Additionally, the withholding rates in our study were up to 25% and 64% in 100-mg and 200-mg IV iron. After performing subgroup analysis, baseline ferritin ≥ 364 ng/dl was significantly associated with withholding event. Therefore, in patients with high baseline ferritin levels, we suggest trying 100-mg IV iron first and promptly increasing the dose if the ferritin level does not increase appropriately. This may be less risky than starting with a fixed dose of 200 mg.

To our knowledge, this is the first clinical trial of fixed-dose protocol maintenance IV iron. The strength of our study was a randomized, double-blinded, controlled trial, which minimized confounding and other bias relatively well. Secondly, our iron protocol was simple and easy to comply with. However, there were many limitations. First, this study was conducted at a single center, affecting generalizability. Second, the study population was relatively small, and our follow-up period was limited to 12 months. We cannot conclude the impact of the protocol on cardiovascular outcomes and critical adverse events, such as thrombosis and infection. Third, the actual monthly doses (174 and 116 mg) were different from the protocol because of the high withholding rate in the 200-mg group and the high rate of IDA in the 100-mg group, representing that fixed-dose is not fit for all patients.
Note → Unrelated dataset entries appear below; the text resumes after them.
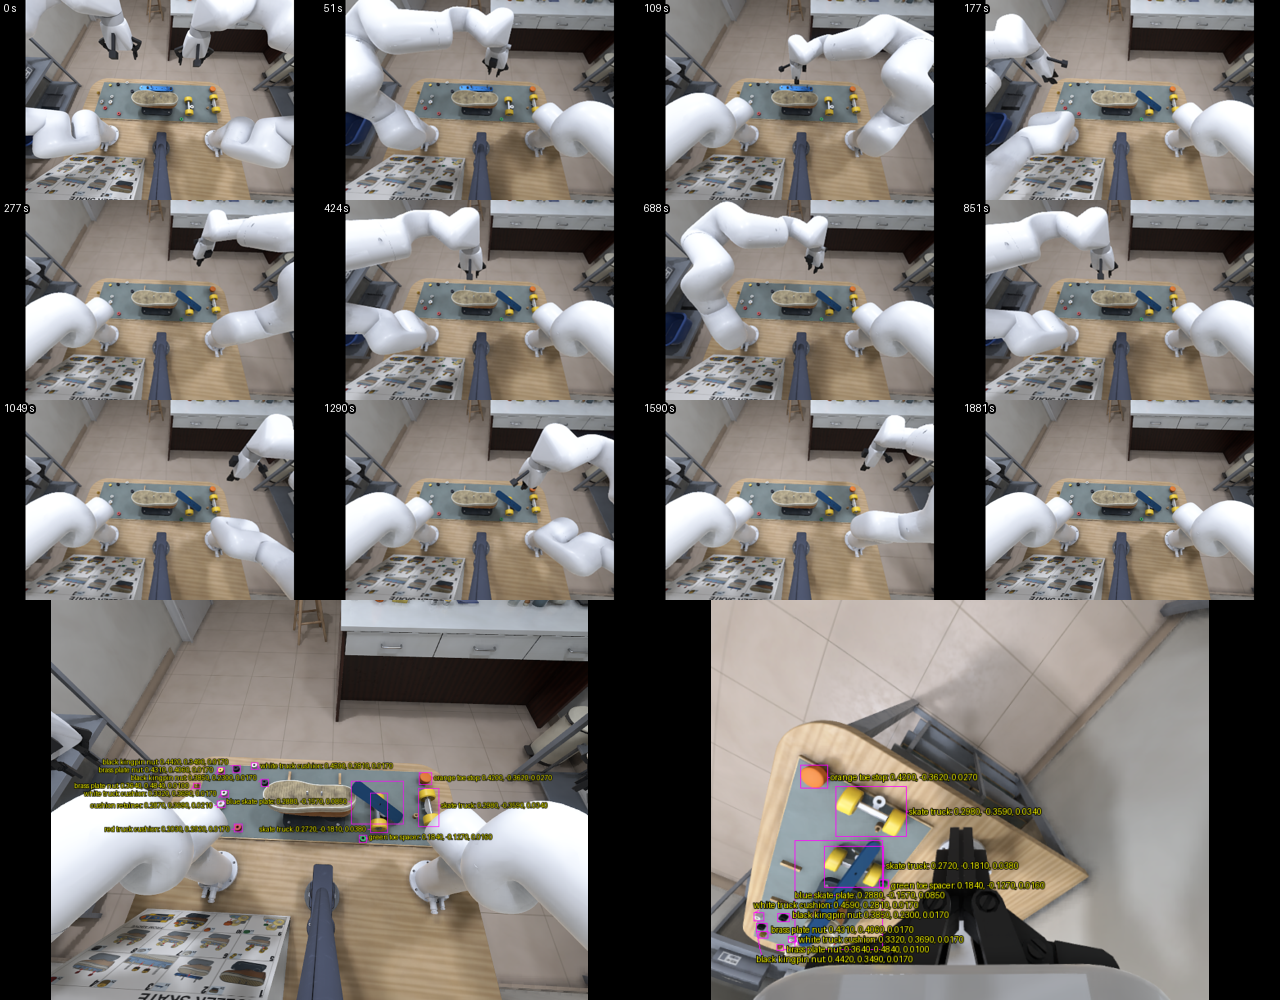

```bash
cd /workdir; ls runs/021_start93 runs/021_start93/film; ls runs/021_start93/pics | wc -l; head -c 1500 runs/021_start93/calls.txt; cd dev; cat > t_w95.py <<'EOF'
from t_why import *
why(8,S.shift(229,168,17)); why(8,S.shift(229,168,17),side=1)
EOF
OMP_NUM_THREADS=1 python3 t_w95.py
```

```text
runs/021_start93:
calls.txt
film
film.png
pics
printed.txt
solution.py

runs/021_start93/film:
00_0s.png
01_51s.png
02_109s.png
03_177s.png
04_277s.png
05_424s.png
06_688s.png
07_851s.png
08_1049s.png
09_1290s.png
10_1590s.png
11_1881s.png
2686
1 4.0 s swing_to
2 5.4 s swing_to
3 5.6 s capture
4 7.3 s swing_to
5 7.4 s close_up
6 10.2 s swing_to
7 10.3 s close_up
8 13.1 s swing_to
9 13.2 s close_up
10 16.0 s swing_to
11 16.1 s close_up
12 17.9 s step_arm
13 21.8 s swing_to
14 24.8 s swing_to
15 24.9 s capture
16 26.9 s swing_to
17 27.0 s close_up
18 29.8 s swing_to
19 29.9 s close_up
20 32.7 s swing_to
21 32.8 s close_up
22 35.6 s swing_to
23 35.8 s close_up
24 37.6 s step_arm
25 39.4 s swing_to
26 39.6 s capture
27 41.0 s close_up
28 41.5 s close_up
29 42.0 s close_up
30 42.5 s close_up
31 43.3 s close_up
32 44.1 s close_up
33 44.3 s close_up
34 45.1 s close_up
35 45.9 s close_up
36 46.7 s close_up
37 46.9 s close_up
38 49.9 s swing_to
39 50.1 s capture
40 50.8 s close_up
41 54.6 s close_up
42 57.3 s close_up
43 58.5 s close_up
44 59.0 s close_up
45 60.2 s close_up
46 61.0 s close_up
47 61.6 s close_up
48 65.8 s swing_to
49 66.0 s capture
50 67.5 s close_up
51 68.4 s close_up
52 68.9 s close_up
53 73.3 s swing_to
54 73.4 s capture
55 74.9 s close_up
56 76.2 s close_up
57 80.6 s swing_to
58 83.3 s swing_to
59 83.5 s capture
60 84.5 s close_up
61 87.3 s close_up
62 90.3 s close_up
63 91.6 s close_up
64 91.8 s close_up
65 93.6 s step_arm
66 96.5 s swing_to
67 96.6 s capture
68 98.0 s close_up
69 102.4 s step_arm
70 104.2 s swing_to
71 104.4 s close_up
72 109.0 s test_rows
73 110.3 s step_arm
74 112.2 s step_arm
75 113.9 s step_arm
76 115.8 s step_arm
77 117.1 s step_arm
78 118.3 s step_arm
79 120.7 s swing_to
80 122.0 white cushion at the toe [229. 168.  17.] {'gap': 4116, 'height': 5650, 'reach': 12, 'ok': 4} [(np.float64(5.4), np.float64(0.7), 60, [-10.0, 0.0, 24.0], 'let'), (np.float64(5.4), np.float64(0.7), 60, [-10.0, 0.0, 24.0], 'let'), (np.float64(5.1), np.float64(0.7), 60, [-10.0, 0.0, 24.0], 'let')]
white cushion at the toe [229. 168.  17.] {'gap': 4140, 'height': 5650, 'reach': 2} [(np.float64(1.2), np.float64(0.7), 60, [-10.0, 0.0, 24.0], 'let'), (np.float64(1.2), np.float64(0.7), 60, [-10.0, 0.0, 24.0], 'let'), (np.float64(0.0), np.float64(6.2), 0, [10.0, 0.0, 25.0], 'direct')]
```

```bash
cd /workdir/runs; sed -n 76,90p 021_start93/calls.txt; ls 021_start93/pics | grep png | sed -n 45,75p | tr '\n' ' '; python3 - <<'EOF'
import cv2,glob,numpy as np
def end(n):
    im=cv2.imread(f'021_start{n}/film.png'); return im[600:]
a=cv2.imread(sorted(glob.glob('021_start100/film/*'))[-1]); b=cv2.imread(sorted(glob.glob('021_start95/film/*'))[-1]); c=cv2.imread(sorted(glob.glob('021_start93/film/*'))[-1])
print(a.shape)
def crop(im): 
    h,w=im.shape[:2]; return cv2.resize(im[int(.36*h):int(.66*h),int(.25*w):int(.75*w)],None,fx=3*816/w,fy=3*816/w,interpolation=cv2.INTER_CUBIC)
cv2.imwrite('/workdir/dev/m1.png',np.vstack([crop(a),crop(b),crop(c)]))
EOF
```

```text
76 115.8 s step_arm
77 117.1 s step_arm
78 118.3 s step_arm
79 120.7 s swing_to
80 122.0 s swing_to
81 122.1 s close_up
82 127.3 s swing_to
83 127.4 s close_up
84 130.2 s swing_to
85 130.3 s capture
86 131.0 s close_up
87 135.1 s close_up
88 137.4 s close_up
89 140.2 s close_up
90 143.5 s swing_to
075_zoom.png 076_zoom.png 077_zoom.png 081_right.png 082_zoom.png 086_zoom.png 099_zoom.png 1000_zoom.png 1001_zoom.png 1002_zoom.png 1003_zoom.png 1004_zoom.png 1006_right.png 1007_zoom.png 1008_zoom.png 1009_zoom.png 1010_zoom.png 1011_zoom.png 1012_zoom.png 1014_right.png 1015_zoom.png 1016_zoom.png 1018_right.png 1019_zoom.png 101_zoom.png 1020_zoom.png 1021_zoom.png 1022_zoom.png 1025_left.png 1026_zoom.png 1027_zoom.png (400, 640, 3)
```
Fourth, clinicians could recognize when rescue iron therapy or withholding events occurred so that ESA dose adjustment may be affected.

A maintenance IV iron regimen of 200 mg per month was more effective than the 100-mg dose to minimize ESA doses in hemodialysis patients. Nonetheless, the iron withholding rate was higher. The stepping-up protocol may be an appropriate option in patients with high baseline ferritin if within safety parameters.